Though the batting average of solid economic analysis of the Employee Free Choice Act is not as I would hope (see our last post), Forbes just posted a very insightful look. The article author David Henderson points out that
“Government grants of monopoly (except, possibly, patents, which are problematic) are wrong whether they are granted to taxicab companies (as they are in almost all U.S. cities), TV cable companies, or groups of workers.“
He is speaking of unionization in general, and if you value the concept of true individual freedom, you have to agree with his argument.

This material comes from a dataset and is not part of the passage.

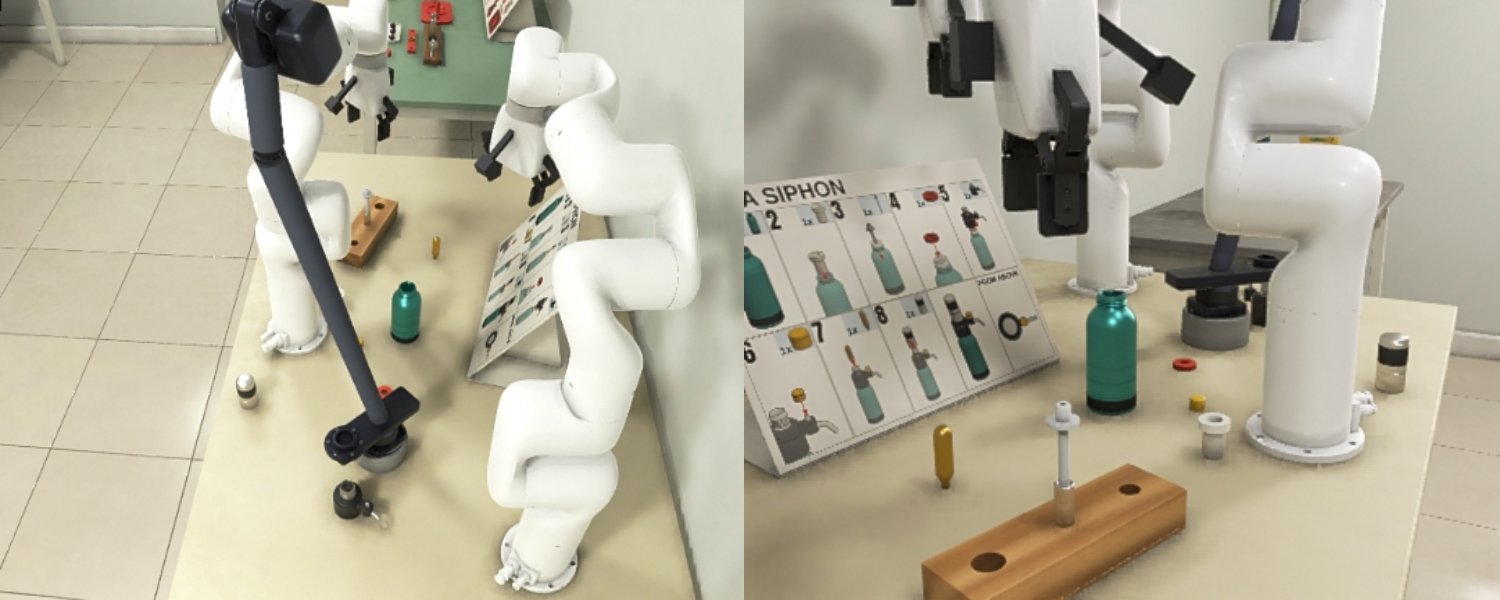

The article lays out in detail how under our current law (the Wagner Act as passed under Roosevelt in 1935), it is possible for even a minority of workers to usurp the rights of all of the employees at a particular company to negotiate for themselves. More to the point, the economics of such a monopoly are detrimental to the entire economic landscape:
“Decades of research by labor economists have come to the conclusion that the small percentage of workers who are in unions get higher wages but that most of these gains come at the expense of non-union workers. How so? In response to higher wages due to unionization, employers lay some employees off or do not hire as many in the first place. These workers then go to the non-union sector, driving wages down there. One might think that the solution is to unionize all labor so that there would be no non-union wages to be driven down. But if that were to happen, the effect would be zero wages for the millions of workers put out of work by union monopolies.”
And as the recent Boeing episode suggests, job loss would be magnified by companies moving completely out of the country wherever possible.
The Employee Free Choice Act is not just a bad idea, it is a bad idea that makes an already bad situation (a reduction of individual liberty) even worse!